Né Shahzad au Pakistan, il est devenu Sylvestre en arrivant en France à 9 ans. Chef au profil atypique, Sylvestre Wahid est aujourd'hui à la tête du restaurant gastronomique de l'Hôtel Thoumieux à Paris, auquel il a donné son prénom.
Dans cet établissement du VIIe arrondissement appartenant à Thierry Costes, il a remplacé depuis septembre Jean-François Piège, parti installer son Grand Restaurant de l'autre côté de la Seine.
Au restaurant Sylvestre, il compose une cuisine d'une grande fraîcheur, comme une eau de concombre et cannelloni végétal, où abondent les fleurs. Sa carte fait aussi une large place aux poissons, comme l'omble chevalier du lac de Grand-Lieu (Loire-Atlantique). Soucieux de diététique, il a réduit le sel et privilégie les cuissons rapides.
Le sel, il le propose aux convives en quatre versions, plus ou moins iodées, aux cristaux variés: sel bleu de Perse, noir de Hawaï, rose de l'Himalaya, fleur de sel de Camargue. Le but: que "les gens s'approprient l'assaisonnement, qu'ils utilisent leurs mains, s'amusent un peu", explique le chef de 40 ans.

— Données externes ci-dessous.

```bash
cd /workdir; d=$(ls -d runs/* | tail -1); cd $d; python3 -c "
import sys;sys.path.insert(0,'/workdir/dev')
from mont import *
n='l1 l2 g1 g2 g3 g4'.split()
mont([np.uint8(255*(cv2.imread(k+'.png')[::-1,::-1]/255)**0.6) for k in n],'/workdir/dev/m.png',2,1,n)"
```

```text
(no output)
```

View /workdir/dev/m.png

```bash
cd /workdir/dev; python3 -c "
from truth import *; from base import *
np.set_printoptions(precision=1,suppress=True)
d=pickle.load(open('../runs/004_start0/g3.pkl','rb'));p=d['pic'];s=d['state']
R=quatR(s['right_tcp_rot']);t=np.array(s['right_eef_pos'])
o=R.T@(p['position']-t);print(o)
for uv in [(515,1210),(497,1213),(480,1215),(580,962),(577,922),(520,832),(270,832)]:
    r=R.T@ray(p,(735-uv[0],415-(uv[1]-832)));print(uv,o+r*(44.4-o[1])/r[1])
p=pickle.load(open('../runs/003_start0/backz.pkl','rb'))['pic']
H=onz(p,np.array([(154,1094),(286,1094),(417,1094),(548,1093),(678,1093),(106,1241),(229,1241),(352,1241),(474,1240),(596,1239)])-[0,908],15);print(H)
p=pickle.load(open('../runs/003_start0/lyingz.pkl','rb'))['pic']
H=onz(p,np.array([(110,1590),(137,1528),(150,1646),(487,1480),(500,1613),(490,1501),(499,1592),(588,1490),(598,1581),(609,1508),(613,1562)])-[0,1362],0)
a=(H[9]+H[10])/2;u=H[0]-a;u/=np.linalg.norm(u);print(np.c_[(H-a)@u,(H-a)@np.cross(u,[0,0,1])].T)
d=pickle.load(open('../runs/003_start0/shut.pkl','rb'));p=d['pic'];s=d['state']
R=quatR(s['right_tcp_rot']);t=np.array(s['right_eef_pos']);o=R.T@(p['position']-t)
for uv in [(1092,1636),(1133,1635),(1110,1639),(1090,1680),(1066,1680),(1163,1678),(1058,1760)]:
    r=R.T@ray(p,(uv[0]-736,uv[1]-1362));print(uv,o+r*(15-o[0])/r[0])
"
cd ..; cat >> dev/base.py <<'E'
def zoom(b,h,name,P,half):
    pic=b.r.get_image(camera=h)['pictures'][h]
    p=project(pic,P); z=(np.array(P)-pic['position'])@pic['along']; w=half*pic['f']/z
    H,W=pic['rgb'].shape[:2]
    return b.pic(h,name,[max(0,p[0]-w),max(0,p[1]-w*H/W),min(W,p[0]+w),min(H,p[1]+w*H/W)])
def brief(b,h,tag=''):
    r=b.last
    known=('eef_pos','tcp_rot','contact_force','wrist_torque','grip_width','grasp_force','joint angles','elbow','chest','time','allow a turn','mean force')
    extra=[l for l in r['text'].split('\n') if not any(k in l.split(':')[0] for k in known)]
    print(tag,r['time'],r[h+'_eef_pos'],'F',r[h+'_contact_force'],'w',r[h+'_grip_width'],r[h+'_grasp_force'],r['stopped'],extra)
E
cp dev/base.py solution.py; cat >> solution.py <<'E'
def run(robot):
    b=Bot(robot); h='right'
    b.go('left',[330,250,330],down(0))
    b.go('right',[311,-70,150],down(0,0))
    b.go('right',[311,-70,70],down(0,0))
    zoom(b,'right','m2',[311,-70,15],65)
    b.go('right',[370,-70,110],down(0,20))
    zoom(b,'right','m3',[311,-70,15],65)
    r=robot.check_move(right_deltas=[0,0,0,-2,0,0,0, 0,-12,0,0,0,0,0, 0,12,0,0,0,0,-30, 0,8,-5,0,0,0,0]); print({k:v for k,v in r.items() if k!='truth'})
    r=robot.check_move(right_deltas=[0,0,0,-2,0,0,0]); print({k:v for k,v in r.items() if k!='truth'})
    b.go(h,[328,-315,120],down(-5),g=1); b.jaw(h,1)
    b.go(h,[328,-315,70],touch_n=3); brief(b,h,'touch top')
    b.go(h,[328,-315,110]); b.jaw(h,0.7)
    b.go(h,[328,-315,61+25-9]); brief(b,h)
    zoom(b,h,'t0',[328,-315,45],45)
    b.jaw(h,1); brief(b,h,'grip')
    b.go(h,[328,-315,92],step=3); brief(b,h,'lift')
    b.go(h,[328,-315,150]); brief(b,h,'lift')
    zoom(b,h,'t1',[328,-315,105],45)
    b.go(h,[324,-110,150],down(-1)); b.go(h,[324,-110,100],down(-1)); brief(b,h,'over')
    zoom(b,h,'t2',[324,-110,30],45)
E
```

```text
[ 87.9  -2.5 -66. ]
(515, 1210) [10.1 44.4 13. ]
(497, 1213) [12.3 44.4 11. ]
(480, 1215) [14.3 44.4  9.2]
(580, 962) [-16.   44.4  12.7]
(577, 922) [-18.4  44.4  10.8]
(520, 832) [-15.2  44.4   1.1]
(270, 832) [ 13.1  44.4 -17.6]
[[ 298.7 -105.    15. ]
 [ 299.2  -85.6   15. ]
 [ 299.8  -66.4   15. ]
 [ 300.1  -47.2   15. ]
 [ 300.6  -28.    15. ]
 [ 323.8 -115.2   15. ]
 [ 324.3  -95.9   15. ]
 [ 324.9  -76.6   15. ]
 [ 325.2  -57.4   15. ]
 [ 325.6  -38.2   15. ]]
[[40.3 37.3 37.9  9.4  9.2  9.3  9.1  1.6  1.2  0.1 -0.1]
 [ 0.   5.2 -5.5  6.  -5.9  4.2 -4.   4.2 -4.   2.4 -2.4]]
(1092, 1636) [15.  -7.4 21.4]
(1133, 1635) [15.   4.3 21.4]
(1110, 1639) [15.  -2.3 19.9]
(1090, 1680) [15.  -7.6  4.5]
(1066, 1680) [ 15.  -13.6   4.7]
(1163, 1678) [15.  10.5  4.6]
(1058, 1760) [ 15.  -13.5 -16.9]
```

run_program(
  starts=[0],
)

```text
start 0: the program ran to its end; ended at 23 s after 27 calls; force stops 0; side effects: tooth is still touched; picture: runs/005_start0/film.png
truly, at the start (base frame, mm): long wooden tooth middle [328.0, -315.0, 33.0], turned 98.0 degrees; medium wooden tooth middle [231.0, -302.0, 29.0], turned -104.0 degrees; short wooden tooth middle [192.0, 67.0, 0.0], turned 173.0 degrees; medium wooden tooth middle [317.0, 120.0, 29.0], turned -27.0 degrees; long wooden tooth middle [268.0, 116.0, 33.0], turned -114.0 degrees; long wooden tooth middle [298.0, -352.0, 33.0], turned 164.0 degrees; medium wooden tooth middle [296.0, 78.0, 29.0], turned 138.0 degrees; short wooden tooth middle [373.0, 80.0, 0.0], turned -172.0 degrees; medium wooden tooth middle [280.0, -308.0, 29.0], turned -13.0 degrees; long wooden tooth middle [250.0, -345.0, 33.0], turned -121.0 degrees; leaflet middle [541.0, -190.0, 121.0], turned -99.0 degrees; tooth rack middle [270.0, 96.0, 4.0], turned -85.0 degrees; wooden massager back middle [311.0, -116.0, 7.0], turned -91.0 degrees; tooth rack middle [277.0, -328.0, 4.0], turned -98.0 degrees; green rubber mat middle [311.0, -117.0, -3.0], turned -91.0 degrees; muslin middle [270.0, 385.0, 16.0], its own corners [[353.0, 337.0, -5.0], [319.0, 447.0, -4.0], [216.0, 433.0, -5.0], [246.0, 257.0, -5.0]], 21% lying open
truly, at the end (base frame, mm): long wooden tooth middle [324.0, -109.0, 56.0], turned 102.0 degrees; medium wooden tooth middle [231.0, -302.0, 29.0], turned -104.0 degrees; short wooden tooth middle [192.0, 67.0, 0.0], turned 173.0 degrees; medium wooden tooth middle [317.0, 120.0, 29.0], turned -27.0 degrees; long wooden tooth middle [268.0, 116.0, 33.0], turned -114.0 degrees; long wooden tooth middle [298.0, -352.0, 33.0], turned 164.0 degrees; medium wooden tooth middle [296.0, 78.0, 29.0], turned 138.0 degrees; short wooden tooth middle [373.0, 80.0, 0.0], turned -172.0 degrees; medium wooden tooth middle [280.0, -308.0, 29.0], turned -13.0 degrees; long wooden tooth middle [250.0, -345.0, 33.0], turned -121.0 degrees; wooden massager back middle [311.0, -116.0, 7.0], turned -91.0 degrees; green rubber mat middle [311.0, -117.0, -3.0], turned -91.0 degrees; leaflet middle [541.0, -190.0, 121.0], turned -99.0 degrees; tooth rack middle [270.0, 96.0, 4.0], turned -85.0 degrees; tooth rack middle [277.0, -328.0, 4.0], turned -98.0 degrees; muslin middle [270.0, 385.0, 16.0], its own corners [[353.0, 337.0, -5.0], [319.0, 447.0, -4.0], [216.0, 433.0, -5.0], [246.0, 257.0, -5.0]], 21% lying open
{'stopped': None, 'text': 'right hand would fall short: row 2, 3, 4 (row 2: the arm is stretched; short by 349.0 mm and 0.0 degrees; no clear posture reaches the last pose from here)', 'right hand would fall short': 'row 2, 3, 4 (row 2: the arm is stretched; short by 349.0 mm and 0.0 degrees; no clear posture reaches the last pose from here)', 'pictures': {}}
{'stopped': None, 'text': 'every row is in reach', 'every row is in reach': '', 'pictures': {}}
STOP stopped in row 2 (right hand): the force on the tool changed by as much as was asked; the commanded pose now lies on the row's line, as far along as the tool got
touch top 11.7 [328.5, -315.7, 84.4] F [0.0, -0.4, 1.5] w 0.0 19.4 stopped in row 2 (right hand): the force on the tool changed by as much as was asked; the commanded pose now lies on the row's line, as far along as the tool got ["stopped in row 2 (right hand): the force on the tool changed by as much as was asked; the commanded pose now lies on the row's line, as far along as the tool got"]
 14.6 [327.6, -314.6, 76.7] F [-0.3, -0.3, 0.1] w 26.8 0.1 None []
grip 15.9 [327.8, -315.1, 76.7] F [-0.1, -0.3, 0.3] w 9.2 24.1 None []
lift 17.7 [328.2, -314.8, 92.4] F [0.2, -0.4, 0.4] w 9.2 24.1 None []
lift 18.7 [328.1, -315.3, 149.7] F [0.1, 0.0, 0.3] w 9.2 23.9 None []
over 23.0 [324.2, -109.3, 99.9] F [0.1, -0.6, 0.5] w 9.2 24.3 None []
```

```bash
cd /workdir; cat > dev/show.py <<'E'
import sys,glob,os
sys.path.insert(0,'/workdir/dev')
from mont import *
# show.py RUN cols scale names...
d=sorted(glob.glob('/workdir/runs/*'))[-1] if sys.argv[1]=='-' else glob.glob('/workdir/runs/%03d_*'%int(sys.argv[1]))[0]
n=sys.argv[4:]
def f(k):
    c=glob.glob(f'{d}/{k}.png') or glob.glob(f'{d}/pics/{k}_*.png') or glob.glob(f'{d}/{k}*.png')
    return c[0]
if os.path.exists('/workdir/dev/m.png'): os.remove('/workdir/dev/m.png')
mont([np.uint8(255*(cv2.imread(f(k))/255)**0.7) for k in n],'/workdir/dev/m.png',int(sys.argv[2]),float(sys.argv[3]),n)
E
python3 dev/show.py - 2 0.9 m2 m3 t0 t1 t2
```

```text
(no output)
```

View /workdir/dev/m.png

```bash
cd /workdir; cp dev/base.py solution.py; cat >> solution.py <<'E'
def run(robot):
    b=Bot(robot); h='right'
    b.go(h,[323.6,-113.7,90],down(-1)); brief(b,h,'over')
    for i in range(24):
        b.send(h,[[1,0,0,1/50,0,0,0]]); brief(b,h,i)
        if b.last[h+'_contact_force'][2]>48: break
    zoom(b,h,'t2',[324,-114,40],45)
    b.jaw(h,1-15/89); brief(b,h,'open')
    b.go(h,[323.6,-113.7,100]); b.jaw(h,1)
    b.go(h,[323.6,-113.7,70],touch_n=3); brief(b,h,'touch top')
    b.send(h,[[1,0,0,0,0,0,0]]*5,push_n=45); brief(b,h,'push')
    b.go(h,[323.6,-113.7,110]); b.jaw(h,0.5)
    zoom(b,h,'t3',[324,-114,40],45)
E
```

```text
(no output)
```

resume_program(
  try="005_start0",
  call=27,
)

De son enfance au Pakistan, où il n'est jamais retourné, Sylvestre Wahid a gardé le souvenir des jardins et potagers familiaux et des plats concoctés par sa mère comme les lentilles, ou une sauce à base de yaourt grec, coriandre et menthe.
Né à Kohat, dans le nord-ouest du pays, non loin de la frontière afghane et des zones tribales, il est âgé de quelques années seulement quand son père décide de partir pour l'Europe, laissant derrière lui sa femme, institutrice, et quatre enfants en bas âge.
Un père qui finit par s'engager dans la Légion étrangère, obtient la nationalité française cinq ans après, et fait venir sa famille à Nîmes où il est basé, en 1984.
- Un frère chef pâtissier -
L'arrivée en France est un choc: "Imaginez ce qui se passe dans la tête de quatre enfants à qui on donne un chariot pour aller faire des courses au supermarché, on n'avait jamais vu ça!"
A Nîmes, cette famille musulmane inscrit ses enfants à l'école catholique. Les deux soeurs et deux frères adoptent des noms français: Shahzad devient Sylvestre. L'obsession des parents: l'intégration, le plus rapidement possible.
Mais l'école n'est pas son fort, il arrête à 15 ans. Un été, il travaille au mess des officiers à Castelnaudary, découvre les poulardes, les cochons rôtis à la broche, les truffes et prend sa "première cuite au Dom Pérignon".
Sa vocation naît, au désespoir de sa mère au départ: "Elle m'a dit: +je n'ai pas fait venir mes enfants en France pour qu'ils fassent cuisinier!+"
Il persiste et après un stage chez un pâtissier, fait ses débuts auprès de Thierry Marx. Il y apprend les bases, passe son CAP, puis son BEP. Après l'armée, il rejoint la galaxie Ducasse, passant par le Plaza Athénée, puis par New York et par le centre de formation d'Alain Ducasse.
De 2005 à 2014, il est le chef de L'Oustau de Baumanière, deux étoiles aux Baux-de-Provence, où il fait venir son frère Jonathan, chef pâtissier. L'hiver, il cuisine au restaurant de l'hôtel Le Strato à Courchevel, lui aussi doublement étoilé.
Son frère, champion de France du dessert 2005, officie désormais à l'auberge de la Reine Jeanne avec sa compagne Fanny Rey, ex-finaliste de Top Chef.
Les débuts ne sont pas aisés: "J'en ai entendu des vertes et des pas mûres, comme +On a vendu L'Oustau de Baumanière à des Pakistanais!+" Des réactions qui l'incitent à rester en cuisine, auprès de ses équipes, sans se montrer en salle.
Le racisme, ce brun élégant dit en avoir souffert, mais n'en garde aucune "rancune" et ne s'appesantit pas sur le sujet: "Je préfère me concentrer sur mon travail, dire aux gens: +Jugez-moi sur ma cuisine, pas sur ma couleur de peau+."
La cuisine est selon lui un milieu "de moins en moins conservateur, avec la télé, l'internationalisation, l'ouverture d'esprit et plus de filles en cuisines".